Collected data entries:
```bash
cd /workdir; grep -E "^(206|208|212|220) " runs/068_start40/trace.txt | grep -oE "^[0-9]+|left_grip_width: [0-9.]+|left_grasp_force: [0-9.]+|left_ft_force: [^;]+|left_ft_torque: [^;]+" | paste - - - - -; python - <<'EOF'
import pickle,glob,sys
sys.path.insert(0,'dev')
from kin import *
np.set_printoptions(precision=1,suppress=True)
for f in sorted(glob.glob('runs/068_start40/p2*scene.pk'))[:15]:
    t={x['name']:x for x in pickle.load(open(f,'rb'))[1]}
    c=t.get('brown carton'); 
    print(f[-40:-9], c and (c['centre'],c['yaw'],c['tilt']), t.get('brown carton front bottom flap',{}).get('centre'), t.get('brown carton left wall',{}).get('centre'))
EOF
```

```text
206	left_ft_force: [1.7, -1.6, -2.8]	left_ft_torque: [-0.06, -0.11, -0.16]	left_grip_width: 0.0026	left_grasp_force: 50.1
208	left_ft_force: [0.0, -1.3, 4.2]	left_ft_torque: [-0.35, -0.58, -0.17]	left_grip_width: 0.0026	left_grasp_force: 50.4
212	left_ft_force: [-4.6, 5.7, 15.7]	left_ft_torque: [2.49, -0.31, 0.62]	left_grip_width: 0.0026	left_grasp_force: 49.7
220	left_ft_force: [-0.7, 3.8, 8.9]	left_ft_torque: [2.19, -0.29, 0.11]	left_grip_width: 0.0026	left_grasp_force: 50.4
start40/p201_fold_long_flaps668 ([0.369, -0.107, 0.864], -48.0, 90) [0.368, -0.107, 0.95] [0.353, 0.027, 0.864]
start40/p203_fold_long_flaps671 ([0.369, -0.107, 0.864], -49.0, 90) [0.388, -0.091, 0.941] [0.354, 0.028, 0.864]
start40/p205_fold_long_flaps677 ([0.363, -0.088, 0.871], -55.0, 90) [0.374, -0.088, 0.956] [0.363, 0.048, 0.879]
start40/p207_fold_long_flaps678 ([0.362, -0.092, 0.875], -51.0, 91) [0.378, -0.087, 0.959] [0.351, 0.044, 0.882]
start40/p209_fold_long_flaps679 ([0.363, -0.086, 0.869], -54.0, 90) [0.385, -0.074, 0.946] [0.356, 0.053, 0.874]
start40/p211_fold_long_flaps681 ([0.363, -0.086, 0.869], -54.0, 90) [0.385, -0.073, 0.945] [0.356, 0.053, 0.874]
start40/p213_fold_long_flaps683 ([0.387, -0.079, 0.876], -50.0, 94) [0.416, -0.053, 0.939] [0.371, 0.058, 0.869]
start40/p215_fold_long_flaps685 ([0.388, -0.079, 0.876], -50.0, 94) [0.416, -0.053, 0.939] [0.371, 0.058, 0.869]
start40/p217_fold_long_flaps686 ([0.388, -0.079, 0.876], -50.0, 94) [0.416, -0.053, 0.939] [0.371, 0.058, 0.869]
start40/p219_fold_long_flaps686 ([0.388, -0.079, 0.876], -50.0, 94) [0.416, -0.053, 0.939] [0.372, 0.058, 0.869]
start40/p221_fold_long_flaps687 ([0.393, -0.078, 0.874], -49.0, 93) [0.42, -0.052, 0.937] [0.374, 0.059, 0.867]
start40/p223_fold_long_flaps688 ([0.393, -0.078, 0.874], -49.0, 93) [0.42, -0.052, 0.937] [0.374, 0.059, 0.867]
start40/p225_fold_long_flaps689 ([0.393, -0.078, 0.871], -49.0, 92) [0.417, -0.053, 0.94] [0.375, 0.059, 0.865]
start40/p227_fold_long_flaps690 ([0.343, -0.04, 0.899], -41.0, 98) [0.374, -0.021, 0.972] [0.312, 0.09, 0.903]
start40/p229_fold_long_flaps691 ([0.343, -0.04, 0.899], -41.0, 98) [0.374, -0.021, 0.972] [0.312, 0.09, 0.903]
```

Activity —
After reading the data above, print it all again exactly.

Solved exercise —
```bash
cd /workdir; grep -E "^(206|208|212|220) " runs/068_start40/trace.txt | grep -oE "^[0-9]+|left_grip_width: [0-9.]+|left_grasp_force: [0-9.]+|left_ft_force: [^;]+|left_ft_torque: [^;]+" | paste - - - - -; python - <<'EOF'
import pickle,glob,sys
sys.path.insert(0,'dev')
from kin import *
np.set_printoptions(precision=1,suppress=True)
for f in sorted(glob.glob('runs/068_start40/p2*scene.pk'))[:15]:
    t={x['name']:x for x in pickle.load(open(f,'rb'))[1]}
    c=t.get('brown carton'); 
    print(f[-40:-9], c and (c['centre'],c['yaw'],c['tilt']), t.get('brown carton front bottom flap',{}).get('centre'), t.get('brown carton left wall',{}).get('centre'))
EOF
```

```text
206	left_ft_force: [1.7, -1.6, -2.8]	left_ft_torque: [-0.06, -0.11, -0.16]	left_grip_width: 0.0026	left_grasp_force: 50.1
208	left_ft_force: [0.0, -1.3, 4.2]	left_ft_torque: [-0.35, -0.58, -0.17]	left_grip_width: 0.0026	left_grasp_force: 50.4
212	left_ft_force: [-4.6, 5.7, 15.7]	left_ft_torque: [2.49, -0.31, 0.62]	left_grip_width: 0.0026	left_grasp_force: 49.7
220	left_ft_force: [-0.7, 3.8, 8.9]	left_ft_torque: [2.19, -0.29, 0.11]	left_grip_width: 0.0026	left_grasp_force: 50.4
start40/p201_fold_long_flaps668 ([0.369, -0.107, 0.864], -48.0, 90) [0.368, -0.107, 0.95] [0.353, 0.027, 0.864]
start40/p203_fold_long_flaps671 ([0.369, -0.107, 0.864], -49.0, 90) [0.388, -0.091, 0.941] [0.354, 0.028, 0.864]
start40/p205_fold_long_flaps677 ([0.363, -0.088, 0.871], -55.0, 90) [0.374, -0.088, 0.956] [0.363, 0.048, 0.879]
start40/p207_fold_long_flaps678 ([0.362, -0.092, 0.875], -51.0, 91) [0.378, -0.087, 0.959] [0.351, 0.044, 0.882]
start40/p209_fold_long_flaps679 ([0.363, -0.086, 0.869], -54.0, 90) [0.385, -0.074, 0.946] [0.356, 0.053, 0.874]
start40/p211_fold_long_flaps681 ([0.363, -0.086, 0.869], -54.0, 90) [0.385, -0.073, 0.945] [0.356, 0.053, 0.874]
start40/p213_fold_long_flaps683 ([0.387, -0.079, 0.876], -50.0, 94) [0.416, -0.053, 0.939] [0.371, 0.058, 0.869]
start40/p215_fold_long_flaps685 ([0.388, -0.079, 0.876], -50.0, 94) [0.416, -0.053, 0.939] [0.371, 0.058, 0.869]
start40/p217_fold_long_flaps686 ([0.388, -0.079, 0.876], -50.0, 94) [0.416, -0.053, 0.939] [0.371, 0.058, 0.869]
start40/p219_fold_long_flaps686 ([0.388, -0.079, 0.876], -50.0, 94) [0.416, -0.053, 0.939] [0.372, 0.058, 0.869]
start40/p221_fold_long_flaps687 ([0.393, -0.078, 0.874], -49.0, 93) [0.42, -0.052, 0.937] [0.374, 0.059, 0.867]
start40/p223_fold_long_flaps688 ([0.393, -0.078, 0.874], -49.0, 93) [0.42, -0.052, 0.937] [0.374, 0.059, 0.867]
start40/p225_fold_long_flaps689 ([0.393, -0.078, 0.871], -49.0, 92) [0.417, -0.053, 0.94] [0.375, 0.059, 0.865]
start40/p227_fold_long_flaps690 ([0.343, -0.04, 0.899], -41.0, 98) [0.374, -0.021, 0.972] [0.312, 0.09, 0.903]
start40/p229_fold_long_flaps691 ([0.343, -0.04, 0.899], -41.0, 98) [0.374, -0.021, 0.972] [0.312, 0.09, 0.903]
```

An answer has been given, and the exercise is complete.